The Association of Telecommunications, Information Technology, Cable Satellite Network Operators, and Allied Services Employers’ of Nigeria (ATICEN) says it wants the Central Bank of Nigeria (CBN) to convene an “all-inclusive stakeholders’ engagement meeting” to address the regulatory framework for the financial technology (fintech) sector in the country.
In a statement made available to Technology Times, Comrade Adede Williams, ATICEN President says that Dr.
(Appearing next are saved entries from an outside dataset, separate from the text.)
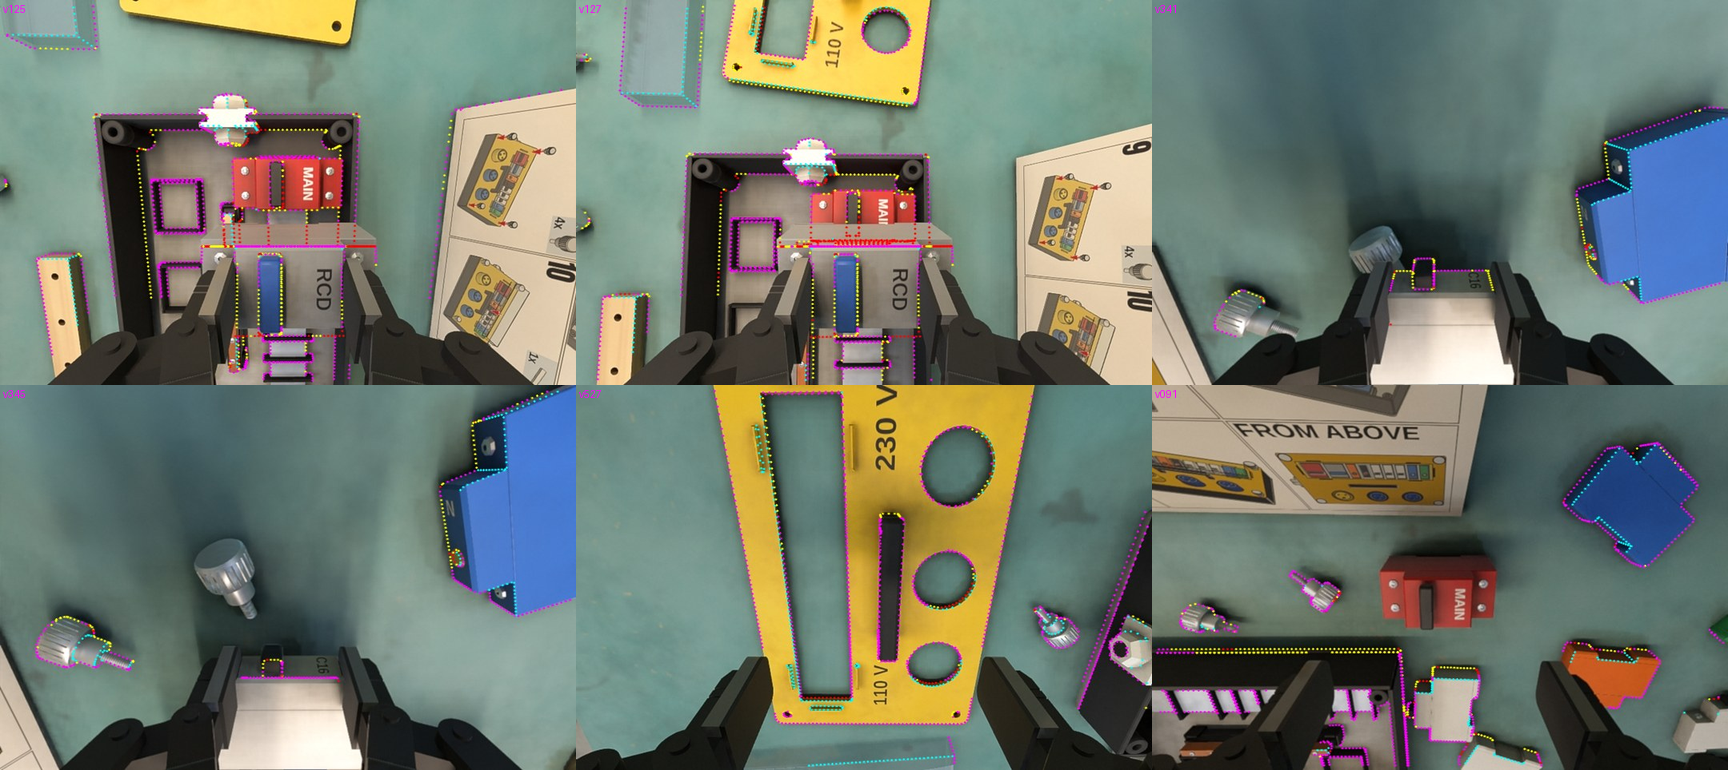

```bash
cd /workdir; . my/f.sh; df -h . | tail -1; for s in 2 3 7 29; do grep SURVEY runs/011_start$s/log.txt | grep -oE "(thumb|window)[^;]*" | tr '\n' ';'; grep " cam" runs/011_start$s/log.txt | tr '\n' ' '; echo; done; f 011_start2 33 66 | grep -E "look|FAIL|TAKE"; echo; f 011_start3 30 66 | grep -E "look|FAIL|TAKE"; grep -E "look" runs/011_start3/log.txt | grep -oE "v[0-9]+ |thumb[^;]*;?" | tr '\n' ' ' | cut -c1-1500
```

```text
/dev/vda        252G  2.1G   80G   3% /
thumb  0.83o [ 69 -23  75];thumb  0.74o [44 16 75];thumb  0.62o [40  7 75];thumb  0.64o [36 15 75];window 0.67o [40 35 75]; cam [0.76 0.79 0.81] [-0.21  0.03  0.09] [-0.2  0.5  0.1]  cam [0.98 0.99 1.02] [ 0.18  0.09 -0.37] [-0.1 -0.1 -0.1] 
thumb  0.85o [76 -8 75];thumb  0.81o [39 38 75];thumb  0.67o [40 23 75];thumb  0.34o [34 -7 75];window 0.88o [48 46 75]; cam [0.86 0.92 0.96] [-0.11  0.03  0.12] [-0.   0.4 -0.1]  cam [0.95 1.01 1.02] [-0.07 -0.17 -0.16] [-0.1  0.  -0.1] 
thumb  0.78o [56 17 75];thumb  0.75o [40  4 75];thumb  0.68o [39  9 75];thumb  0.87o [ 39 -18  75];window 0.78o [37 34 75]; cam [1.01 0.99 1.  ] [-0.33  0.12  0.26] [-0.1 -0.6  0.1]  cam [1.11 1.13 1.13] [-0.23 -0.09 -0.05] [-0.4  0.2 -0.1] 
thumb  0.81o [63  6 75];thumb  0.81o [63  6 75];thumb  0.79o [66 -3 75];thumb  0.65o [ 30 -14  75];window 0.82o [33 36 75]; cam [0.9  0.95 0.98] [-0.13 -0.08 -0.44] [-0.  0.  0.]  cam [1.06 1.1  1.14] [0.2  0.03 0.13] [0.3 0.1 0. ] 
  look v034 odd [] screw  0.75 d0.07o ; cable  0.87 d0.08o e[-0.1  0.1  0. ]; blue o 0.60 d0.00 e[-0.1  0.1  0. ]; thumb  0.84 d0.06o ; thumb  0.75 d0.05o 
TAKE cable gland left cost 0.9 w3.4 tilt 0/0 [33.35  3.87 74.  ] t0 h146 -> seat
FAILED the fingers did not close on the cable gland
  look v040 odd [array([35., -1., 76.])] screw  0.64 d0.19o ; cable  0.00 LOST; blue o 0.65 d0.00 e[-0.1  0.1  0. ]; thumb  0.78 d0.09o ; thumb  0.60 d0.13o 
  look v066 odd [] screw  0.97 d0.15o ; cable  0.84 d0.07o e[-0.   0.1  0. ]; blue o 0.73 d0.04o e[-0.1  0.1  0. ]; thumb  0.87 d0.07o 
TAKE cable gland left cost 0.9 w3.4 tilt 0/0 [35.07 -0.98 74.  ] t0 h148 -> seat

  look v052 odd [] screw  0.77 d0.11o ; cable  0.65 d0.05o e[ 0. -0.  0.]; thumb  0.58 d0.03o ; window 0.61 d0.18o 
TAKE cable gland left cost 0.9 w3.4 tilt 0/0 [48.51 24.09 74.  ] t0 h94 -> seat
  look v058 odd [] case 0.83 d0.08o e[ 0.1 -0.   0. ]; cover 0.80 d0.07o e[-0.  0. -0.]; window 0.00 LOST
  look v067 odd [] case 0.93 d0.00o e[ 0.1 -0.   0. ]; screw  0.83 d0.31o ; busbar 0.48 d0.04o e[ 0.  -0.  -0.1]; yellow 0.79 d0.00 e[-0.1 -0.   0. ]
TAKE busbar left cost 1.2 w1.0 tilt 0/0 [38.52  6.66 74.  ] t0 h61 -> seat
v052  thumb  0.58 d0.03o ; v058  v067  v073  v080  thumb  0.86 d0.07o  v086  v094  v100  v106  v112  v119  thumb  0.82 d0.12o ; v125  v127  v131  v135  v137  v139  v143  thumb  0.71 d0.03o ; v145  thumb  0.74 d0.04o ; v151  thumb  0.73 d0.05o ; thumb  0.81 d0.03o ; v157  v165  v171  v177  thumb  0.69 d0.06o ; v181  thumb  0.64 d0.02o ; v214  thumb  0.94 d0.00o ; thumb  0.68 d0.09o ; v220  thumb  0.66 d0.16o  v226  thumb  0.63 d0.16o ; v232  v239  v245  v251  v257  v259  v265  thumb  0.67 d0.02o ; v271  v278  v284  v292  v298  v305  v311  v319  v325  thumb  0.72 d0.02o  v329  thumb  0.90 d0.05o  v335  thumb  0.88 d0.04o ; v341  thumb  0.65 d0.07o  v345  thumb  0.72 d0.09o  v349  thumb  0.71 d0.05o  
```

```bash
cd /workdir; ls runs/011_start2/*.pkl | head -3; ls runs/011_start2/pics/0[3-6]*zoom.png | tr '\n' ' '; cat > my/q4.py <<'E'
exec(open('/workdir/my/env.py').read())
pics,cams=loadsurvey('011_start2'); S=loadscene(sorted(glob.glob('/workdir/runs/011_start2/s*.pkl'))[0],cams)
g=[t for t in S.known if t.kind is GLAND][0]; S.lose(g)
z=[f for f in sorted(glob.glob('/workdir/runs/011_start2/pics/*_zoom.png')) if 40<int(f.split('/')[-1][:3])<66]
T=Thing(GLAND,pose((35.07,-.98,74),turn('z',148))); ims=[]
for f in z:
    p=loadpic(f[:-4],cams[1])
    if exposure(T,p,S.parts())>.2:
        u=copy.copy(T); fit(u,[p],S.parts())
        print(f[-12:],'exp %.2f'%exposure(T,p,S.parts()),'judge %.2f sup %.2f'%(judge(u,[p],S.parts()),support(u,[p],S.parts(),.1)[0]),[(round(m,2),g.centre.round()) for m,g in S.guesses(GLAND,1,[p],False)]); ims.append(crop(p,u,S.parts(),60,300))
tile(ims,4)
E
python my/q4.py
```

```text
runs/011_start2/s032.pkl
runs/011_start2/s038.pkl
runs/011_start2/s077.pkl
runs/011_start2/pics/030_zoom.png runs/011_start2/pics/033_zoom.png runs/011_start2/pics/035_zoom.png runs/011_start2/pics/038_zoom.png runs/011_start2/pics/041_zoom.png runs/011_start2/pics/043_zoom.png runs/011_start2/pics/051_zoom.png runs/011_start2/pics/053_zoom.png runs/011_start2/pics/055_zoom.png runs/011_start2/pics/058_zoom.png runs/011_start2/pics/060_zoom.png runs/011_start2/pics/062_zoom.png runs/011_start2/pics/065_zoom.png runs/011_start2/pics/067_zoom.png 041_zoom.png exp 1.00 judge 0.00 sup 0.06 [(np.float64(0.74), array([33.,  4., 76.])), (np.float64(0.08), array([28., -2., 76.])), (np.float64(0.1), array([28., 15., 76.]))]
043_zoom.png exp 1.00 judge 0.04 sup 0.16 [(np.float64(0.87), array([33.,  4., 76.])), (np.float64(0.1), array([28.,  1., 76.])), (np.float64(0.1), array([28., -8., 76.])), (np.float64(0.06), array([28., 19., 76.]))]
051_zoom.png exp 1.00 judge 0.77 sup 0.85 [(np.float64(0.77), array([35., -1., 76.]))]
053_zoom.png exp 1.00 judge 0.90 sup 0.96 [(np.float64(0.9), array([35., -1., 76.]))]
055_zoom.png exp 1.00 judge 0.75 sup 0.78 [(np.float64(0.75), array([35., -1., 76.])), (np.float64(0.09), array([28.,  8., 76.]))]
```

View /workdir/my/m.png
Olayemi Cardoso, CBN Governor should address the need for an inclusive stakeholders’ engagement on fintech sector regulation in Nigeria.
ATICEN underscores the importance of lowering operational licence fees for fintech startups and called for a more robust regulatory framework that would benefit the entire sector.
ATICEN: Strong fintech regulation will unlock financial inclusion in Nigeria
Williams says “the financial technology sub-sector of the ICT industry can operate on without intrusion,” noting that a strong regulatory framework would unlock the potential of the fintech industry and promote more financial inclusion in Nigeria.
The ATICEN President calls for a “downward review of the operational licence fees for financial technology service providers (start-ups) while highlighting key challenges facing fintech startups in Nigeria.
“The biggest challenge fronting the Financial Technology (Fintech) Service Providers subsector of the ICT industry as a whole is that the regulators and the policymakers do not have a better understanding that the accessibility of capital for fintech deployment is very crucial and not policy somersaulting that is carnaging the financial technology ecosystem space,” the ATICEN President says.
He wants the CBN to create “industry-centric friendly policies” to attract local and international investors while underscoring that securing capital is the “lifeblood of any startup,” which enables them to grow and contribute to the economy.
Williams also proposes the establishment of a Financial Technology Regulation Committee (FTRC) to oversee the development of fintech policies in Nigeria. According to him, such a committee would help streamline input from industry stakeholders and create a more effective regulatory environment.
“It is very important to establish a Financial Technology Regulation Committee (FTRC) to oversee and manage the inputs that will be coming from the stakeholders for a better legal framework to harness the digital economy and financial inclusion growth in the country,” according to the ATICEN President.
Williams calls on the CBN to support the creation of two financial institutions: the Technology Development Bank of Nigeria and the Business Development Bank of Nigeria. These institutions would provide much-needed funding for fintech startups, entrepreneurs, and small businesses, helping to drive economic growth.
“With the establishment of these banks,” the ATICEN President says, “start-ups, businessmen/women, capitals of industries entrepreneurs and Micro, Small and Medium Enterprises (MSMEs) development will get direct support and funding for their businesses.”